Whatever the cause of delay in starting proceedings may be, such as brain injury received by an injured serviceman, or the inherent problems that would face a victim living in some dusty village in Iraq or Afghanistan, about which I spoke at length on Tuesday and will not repeat, the rule is to apply not only in the courts of England and Wales, but in Scotland and in Northern Ireland.
Remember that the judge has power to strike out vexatious claims and that we are talking about claims against the Ministry of Defence, not the individual serviceman, who will never be called upon, whatever he has done, to pay the damages awarded. The worst that can happen to him is that, in the event of non-settlement of the case—I believe that over 90% of claims regarded as valid are settled—he might have to give evidence in the witness box and recall what he has done.
Amendment 24 refers to the definition of the date of knowledge. The Bill says that
“the ‘date of knowledge’ means the date on which the person bringing the proceedings first knew, or first ought to have known, both … of the act complained of, and … that it was an act of the Ministry of Defence or the Secretary of State for Defence”.
Our amendment adds further definitions of the date of knowledge—first, the date of
“the manifestation of the harm resulting from that act”,
and secondly, the knowledge that the claimant was eligible to bring a claim under the Human Rights Act in the courts of the United Kingdom.
Amendment 47 and the other amendments in this group are consequential or extend that principle to Scotland and Northern Ireland. I beg to move.
My Lords, I have little to add to the brief but very pertinent analysis in the most persuasive speech by the noble Lord, Lord Thomas of Gresford. I support Amendment 22 in particular as one of a series of amendments that change the relevant date from which the longstop starts to run to account for explicable delays commonly experienced by bringing claims under the HRA arising out of overseas operations.
I shall be brief. My experience of overseas operations in the Cold War was limited. As an infantry subaltern, my tour of duty in Germany was very brief, taking part in exercises over German planes and Gatow airport in Berlin and being in charge of the overnight train from Hanover to Berlin to emphasise our rights to go through the Russian zone to the British sector in Berlin.

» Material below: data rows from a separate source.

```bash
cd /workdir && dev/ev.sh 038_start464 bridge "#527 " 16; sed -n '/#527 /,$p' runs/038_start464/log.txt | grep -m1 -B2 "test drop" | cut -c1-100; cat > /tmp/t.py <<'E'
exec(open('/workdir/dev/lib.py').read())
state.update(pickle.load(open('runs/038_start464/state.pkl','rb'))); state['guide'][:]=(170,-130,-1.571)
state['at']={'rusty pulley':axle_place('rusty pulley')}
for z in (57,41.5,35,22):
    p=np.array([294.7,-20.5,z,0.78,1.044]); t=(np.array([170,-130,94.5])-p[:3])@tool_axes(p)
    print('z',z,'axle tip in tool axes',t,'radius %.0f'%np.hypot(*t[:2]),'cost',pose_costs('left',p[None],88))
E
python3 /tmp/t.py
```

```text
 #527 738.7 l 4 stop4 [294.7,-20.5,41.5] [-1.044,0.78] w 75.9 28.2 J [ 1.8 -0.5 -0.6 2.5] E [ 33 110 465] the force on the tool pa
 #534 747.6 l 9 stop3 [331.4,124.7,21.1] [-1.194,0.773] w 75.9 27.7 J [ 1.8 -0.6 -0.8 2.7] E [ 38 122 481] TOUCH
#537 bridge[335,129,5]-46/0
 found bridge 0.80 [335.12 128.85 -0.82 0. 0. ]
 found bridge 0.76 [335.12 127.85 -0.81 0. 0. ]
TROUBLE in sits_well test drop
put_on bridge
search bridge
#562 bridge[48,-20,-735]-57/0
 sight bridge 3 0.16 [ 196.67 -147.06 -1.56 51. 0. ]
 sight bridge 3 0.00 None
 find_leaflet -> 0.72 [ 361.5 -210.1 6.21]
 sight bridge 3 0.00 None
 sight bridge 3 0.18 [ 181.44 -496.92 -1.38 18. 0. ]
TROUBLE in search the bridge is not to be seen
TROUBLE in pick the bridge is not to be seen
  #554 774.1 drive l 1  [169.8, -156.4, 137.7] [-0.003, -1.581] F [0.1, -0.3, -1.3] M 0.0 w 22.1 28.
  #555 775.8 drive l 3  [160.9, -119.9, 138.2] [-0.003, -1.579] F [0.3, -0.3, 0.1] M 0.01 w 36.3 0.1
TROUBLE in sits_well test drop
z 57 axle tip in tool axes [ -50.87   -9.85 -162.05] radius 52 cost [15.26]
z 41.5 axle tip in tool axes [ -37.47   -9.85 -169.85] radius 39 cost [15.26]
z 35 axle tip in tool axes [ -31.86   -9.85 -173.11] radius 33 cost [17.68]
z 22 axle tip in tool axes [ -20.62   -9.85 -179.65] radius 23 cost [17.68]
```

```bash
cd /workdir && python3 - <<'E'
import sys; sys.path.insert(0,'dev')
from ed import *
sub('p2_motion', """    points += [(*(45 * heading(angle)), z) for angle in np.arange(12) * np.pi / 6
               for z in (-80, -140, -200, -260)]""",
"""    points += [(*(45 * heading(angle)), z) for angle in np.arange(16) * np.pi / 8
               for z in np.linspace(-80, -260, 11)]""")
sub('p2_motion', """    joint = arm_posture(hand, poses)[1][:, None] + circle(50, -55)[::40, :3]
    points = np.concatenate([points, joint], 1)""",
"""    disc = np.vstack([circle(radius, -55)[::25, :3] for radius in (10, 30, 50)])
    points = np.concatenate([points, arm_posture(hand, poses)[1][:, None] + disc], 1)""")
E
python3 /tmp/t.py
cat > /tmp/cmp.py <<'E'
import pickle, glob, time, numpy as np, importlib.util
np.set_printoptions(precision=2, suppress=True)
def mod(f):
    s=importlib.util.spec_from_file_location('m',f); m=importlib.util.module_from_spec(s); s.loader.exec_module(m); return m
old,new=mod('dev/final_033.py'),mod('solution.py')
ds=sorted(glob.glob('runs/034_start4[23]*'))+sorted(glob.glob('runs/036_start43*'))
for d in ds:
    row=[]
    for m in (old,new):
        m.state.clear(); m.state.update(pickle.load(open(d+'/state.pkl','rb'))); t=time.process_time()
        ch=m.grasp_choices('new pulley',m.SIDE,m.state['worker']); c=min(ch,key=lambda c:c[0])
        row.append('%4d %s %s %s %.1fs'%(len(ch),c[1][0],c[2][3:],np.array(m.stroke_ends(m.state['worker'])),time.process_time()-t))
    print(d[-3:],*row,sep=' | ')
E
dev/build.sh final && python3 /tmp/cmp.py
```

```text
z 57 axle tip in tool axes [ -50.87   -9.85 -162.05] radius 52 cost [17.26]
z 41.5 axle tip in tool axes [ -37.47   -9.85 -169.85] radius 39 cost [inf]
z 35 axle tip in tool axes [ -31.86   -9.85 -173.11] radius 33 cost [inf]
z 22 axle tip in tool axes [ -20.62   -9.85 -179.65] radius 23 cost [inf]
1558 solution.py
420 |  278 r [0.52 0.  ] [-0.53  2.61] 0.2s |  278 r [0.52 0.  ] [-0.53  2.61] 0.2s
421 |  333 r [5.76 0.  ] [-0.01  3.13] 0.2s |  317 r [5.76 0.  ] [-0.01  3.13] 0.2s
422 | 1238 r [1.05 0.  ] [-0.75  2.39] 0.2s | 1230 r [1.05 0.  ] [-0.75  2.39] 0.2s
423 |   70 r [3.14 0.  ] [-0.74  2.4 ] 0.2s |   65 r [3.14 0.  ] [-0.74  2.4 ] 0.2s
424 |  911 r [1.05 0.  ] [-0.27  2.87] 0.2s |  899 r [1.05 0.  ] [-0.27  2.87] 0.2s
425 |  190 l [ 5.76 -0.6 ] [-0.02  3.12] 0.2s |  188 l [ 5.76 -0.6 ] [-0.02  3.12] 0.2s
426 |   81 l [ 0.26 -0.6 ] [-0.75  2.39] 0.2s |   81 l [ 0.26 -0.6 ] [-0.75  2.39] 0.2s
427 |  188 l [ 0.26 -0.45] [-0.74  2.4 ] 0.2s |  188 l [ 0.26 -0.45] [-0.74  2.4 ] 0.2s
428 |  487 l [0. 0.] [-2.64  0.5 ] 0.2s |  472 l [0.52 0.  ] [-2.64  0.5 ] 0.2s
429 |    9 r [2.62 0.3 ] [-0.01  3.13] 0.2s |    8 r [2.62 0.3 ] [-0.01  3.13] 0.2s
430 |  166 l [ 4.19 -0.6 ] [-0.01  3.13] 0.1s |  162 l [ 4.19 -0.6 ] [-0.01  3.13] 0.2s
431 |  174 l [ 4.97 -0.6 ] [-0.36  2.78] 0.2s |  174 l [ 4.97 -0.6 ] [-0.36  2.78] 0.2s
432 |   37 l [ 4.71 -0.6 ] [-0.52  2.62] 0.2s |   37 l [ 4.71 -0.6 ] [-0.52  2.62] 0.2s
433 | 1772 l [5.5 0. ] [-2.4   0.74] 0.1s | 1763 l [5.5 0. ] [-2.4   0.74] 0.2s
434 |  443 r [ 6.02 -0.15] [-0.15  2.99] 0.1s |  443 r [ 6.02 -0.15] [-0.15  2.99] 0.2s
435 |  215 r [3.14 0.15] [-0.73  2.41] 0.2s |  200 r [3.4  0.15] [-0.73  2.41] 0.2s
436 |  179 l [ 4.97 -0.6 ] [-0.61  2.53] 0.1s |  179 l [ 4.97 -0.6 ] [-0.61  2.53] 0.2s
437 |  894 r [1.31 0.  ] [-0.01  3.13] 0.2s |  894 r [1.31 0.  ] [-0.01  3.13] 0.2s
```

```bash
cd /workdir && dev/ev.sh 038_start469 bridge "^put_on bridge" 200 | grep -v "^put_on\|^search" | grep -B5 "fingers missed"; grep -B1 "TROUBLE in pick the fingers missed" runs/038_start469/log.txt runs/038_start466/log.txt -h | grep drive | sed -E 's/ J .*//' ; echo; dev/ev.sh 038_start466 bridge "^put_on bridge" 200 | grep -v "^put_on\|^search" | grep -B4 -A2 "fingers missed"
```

Given my very limited experience, which I emphasise, I can quite see the circumstances for delay when advice and witness are not readily available. When active service is involved, in very different and hazardous conditions overseas, the timing of knowledge that is the basis of this amendment goes to the heart of the matter. The mover of Amendment 22, the noble Lord, Lord Thomas, seeks to put into the Bill some statutory flexibility around the date of knowledge. There is nothing that I can usefully add, but I support with great pleasure this amendment, because knowledge is vital.